On parla de l’occupation par Napoléon du grand-duché d’Oldenbourg, de la dernière note russe, fort hostile au conquérant, envoyée à toutes les puissances de l’Europe:
«Bonaparte se comporte avec l’Europe comme un corsaire avec un vaisseau capturé, dit le comte Rostoptchine, en citant une phrase qu’il répétait volontiers depuis quelques jours. La longanimité ou l’aveuglement des Souverains est incompréhensible! C’est le tour du Pape, à présent; Bonaparte travaille sans se gêner à renverser la religion catholique, et pas une voix ne s’élève! Notre Empereur est le seul qui ait protesté contre l’occupation du grand-duché d’Oldenbourg, et encore…» Le comte s’arrêta court; il était arrivé à la limite extrême au delà de laquelle personne n’osait s’engager.
«Il lui a proposé un autre territoire en échange du grand-duché, ajouta le vieux prince Bolkonsky. Déposséder des grands-ducs, c’est pour lui chose aussi simple que pour moi de transporter des paysans de Lissy-Gory à Bogoutcharovo!

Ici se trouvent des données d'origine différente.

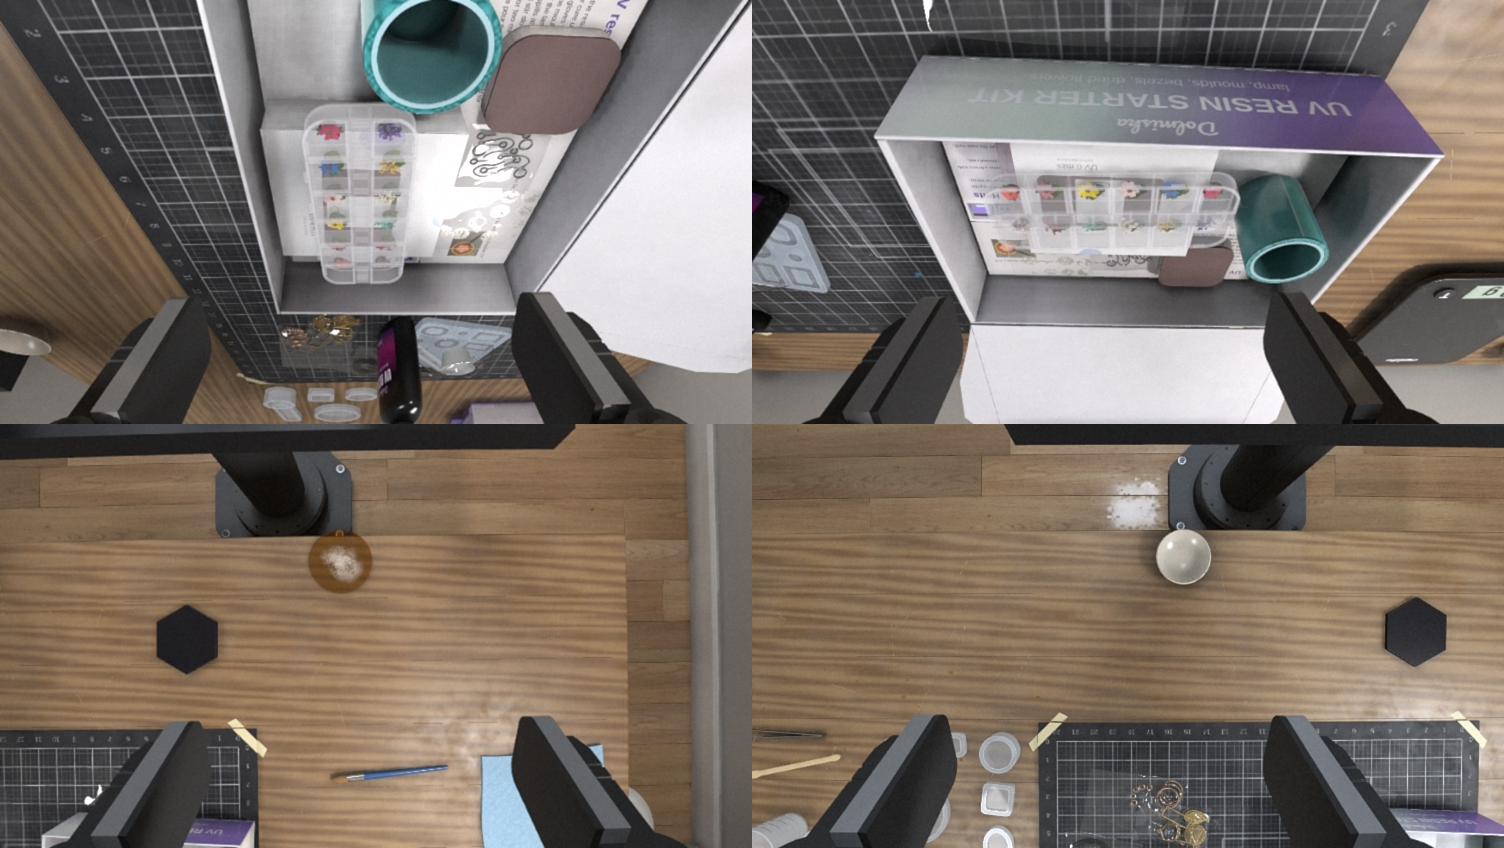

— Le duc d’Oldenbourg supporte son malheur avec une force de caractère et une résignation admirable, dit Boris en prenant part à la conversation d’un air respectueux. Il avait été présenté au grand-duc à Pétersbourg, et il lui plaisait de laisser entendre qu’il le connaissait. Le prince lui jeta un coup d’œil, et fut sur le point de lui lancer une épigramme, mais il n’en fit rien. Le trouvant sans doute trop jeune, il ne daigna pas s’occuper de lui.
— J’ai lu notre protestation à ce sujet et je suis étonné que la rédaction en soit si mauvaise,» dit le comte Rostoptchine, avec la nonchalance assurée d’un homme parfaitement au courant de la question.
Pierre le regarda avec une stupéfaction naïve:
«Qu’importe le style, comte, si les paroles sont énergiques!
— Mon cher, avec nos cinq cent mille hommes de troupes il serait facile d’avoir un beau style, lui répondit Rostoptchine, et Pierre comprit le sens et la portée de sa critique.